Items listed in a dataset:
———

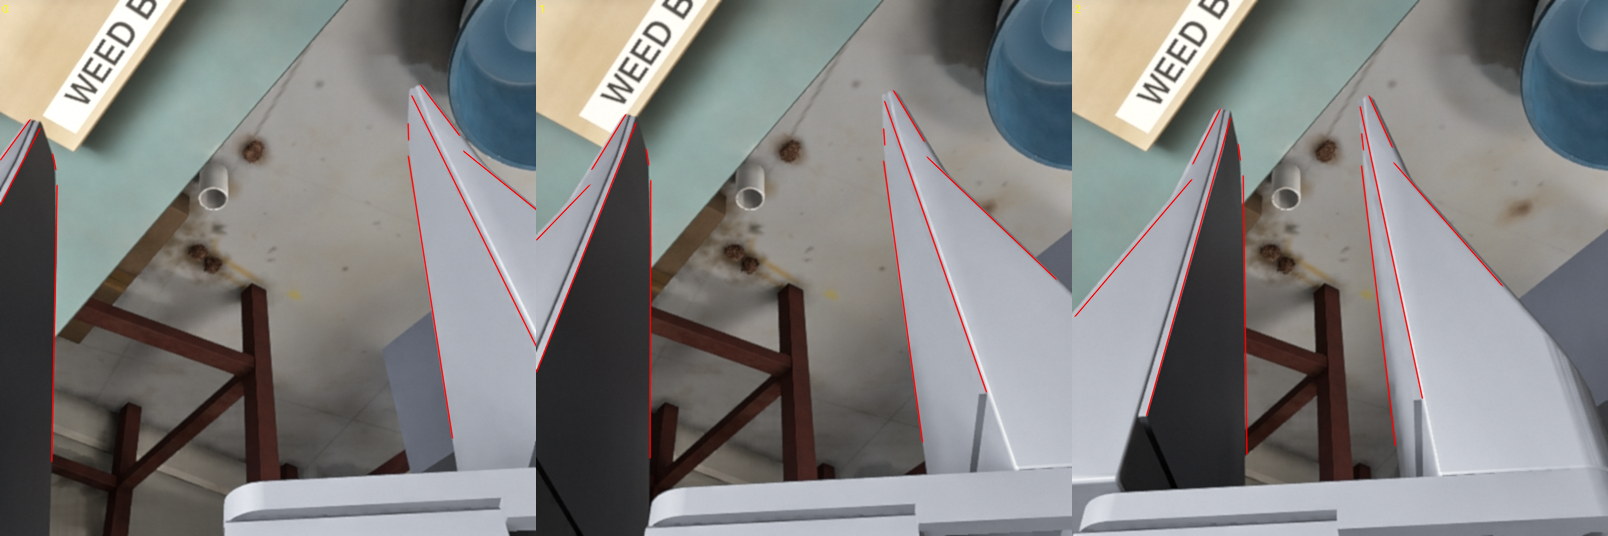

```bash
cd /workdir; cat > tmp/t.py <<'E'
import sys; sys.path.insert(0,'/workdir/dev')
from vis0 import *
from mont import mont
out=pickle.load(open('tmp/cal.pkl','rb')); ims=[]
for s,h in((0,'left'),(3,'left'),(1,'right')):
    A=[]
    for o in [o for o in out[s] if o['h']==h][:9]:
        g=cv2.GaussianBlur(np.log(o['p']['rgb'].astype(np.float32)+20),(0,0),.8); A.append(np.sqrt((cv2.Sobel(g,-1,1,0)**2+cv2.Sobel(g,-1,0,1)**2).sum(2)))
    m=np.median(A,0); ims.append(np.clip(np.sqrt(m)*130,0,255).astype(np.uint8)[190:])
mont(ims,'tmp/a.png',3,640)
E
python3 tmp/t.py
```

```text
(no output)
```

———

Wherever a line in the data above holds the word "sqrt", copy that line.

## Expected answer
        g=cv2.GaussianBlur(np.log(o['p']['rgb'].astype(np.float32)+20),(0,0),.8); A.append(np.sqrt((cv2.Sobel(g,-1,1,0)**2+cv2.Sobel(g,-1,0,1)**2).sum(2)))
    m=np.median(A,0); ims.append(np.clip(np.sqrt(m)*130,0,255).astype(np.uint8)[190:])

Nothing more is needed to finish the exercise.